You try very very hard to appreciate all the little and good things in life.
You tried to be happy. to remain happy. to make people around you happy.
An epic failure.
You constantly ask yourself, are you simply expecting too much from yourself?
Are you jealous of other people's lives?
Somehow you know the answer for both questions is no.
And the feeling of depressed and dissatisfaction continue to haunt you.

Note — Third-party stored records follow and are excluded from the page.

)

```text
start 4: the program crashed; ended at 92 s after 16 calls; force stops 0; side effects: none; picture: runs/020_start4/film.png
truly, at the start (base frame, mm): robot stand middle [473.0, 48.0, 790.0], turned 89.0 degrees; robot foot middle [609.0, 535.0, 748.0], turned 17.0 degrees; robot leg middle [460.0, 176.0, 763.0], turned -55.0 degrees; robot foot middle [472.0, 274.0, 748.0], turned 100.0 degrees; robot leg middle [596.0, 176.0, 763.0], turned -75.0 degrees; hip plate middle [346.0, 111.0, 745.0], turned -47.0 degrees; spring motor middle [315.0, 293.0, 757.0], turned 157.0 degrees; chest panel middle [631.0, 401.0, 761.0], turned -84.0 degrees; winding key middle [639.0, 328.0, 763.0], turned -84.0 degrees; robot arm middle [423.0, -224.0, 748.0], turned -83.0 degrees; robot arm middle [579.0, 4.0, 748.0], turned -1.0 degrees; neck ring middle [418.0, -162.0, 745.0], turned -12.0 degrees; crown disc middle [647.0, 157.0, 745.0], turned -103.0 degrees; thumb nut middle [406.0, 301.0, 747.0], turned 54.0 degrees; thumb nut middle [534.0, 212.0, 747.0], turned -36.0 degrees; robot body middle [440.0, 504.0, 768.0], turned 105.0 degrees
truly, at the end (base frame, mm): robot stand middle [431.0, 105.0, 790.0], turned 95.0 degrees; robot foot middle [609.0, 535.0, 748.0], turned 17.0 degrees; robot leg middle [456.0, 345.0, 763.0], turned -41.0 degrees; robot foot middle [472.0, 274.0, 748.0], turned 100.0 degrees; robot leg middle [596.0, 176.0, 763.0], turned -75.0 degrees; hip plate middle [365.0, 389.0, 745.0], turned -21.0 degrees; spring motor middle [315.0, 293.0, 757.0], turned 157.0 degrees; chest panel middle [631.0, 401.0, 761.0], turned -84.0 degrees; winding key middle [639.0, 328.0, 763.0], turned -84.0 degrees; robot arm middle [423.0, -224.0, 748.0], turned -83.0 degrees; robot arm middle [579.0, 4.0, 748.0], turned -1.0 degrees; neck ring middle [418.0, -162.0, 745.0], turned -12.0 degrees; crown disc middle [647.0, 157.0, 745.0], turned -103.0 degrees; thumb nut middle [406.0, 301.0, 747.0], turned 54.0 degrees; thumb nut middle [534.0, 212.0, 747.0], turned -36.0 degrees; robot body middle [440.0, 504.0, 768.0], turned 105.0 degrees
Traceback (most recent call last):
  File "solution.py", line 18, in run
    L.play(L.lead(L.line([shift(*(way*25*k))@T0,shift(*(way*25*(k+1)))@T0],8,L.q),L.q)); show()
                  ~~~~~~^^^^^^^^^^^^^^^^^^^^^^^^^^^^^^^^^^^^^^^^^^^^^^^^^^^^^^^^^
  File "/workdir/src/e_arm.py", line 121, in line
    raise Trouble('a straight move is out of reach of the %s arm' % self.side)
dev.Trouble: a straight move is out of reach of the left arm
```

Before you reach one place, you feel absolutely psyched and spontaneous.
But when you finally reached the place, you absolutely hate it and feel like leaving.
Synonyms of the word 'boring' kept flashing in your head.
Yet, ...yet, you still have to put on a happy mask to show you are enjoying.
And daydream about being in another place.
But when you are not there, you kept thinking of the place and all the things you would have missed out on.
And, this happens not once, twice or thrice.
It occurs (almost) every single time.

Maybe I'm just born to be like that.
Or maybe the two-year damage was really beyond my imagination.
I can't remember my innermost thoughts and feelings before those two years.
Perhaps, I had been happy. satisfied. with life. with family. with friends.
Probably I was too engrossed with academic achievements to even notice.
Only one incident still remained in my mind.
I knew I had once told a vice principal, 'I don't need friends, my aim is just to get good academic results', afterwhich she vehemently rebutted me.
Well, the hardest two years of my life proved me wrong..and my vice principal correct.
Without supportive friends I am nothing but an empty shell.
Without them, I cannot achieve anything at all.
Without them, I have nowhere to seek validation.
I can't even trust myself.
Until someone trust me.
Who is correct at guessing my personality.
Willing to lend a ear to hear my inner conflicts.
Willing to share a wealth of personal experiences with me.
Willing to point out my weaknesses and make efforts to help me to eliminate them.
But there's one thing guessed wrongly.
I know in my life, there's still love. concern. in many different ways. from family. from friends.
But no one totally understand me.
On the surface..
I assumed everybody thought that I am happy.
Since no one asked me why I am unhappy.

Except you.

On another note.
Leading an aimless life is one thing, not going all out to achieve your goals is another.
I believe I belong to the latter.
Perhaps, it's just not so good to ponder, brood over, consider, think too much when taking a step forward.
In the process, you might just lost touch with the initial goal or even give up the idea altogether because many invisicible walls suddenly appear to create obstructions.
At the end, nothing will be achieved.

Thursday, June 10, 2010

//freed//

you can't learn how to swim until you let go of the walls.

Saturday, June 05, 2010

// officially freed! //

I can't say how glad I am to be officially freed from internship!
Haha.

It was stressful, probably mostly orignating from myself.
All the while I was telling myself not to break anything again, to be EXTRA cautious.
More importantly not to do anything to incur the wrath of anyone, esp my sup, who'll be grading me.
Adding on the stress is the report deadline.
If only they can make this an S/U module, then I wouldn't need to feel so uptight.
Anyway, It's just me.
I think all my other friends are enjoying their intern days, like since day one.

I can't say I enjoyed mine, but at least I did gain alot of insights and learned about the working world.
intangibles which textbooks don't teach, yet are so pertinent to working.
Even if my grade is still unknown to me, at least this internship has been worthwhile.